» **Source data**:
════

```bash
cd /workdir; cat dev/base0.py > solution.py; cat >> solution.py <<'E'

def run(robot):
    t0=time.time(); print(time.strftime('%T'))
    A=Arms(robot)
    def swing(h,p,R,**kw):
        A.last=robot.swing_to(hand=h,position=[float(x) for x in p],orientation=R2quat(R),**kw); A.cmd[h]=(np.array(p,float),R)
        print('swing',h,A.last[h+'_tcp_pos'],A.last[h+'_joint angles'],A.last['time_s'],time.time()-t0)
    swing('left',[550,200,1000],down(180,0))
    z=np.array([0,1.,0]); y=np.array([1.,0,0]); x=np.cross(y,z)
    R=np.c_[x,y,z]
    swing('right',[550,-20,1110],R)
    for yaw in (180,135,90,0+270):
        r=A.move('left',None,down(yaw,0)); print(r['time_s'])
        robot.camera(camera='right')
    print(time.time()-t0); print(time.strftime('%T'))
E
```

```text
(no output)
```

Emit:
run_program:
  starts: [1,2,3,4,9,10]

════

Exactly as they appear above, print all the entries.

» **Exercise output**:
```bash
cd /workdir; cat dev/base0.py > solution.py; cat >> solution.py <<'E'

def run(robot):
    t0=time.time(); print(time.strftime('%T'))
    A=Arms(robot)
    def swing(h,p,R,**kw):
        A.last=robot.swing_to(hand=h,position=[float(x) for x in p],orientation=R2quat(R),**kw); A.cmd[h]=(np.array(p,float),R)
        print('swing',h,A.last[h+'_tcp_pos'],A.last[h+'_joint angles'],A.last['time_s'],time.time()-t0)
    swing('left',[550,200,1000],down(180,0))
    z=np.array([0,1.,0]); y=np.array([1.,0,0]); x=np.cross(y,z)
    R=np.c_[x,y,z]
    swing('right',[550,-20,1110],R)
    for yaw in (180,135,90,0+270):
        r=A.move('left',None,down(yaw,0)); print(r['time_s'])
        robot.camera(camera='right')
    print(time.time()-t0); print(time.strftime('%T'))
E
```

```text
(no output)
```

Emit:
run_program:
  starts: [1,2,3,4,9,10]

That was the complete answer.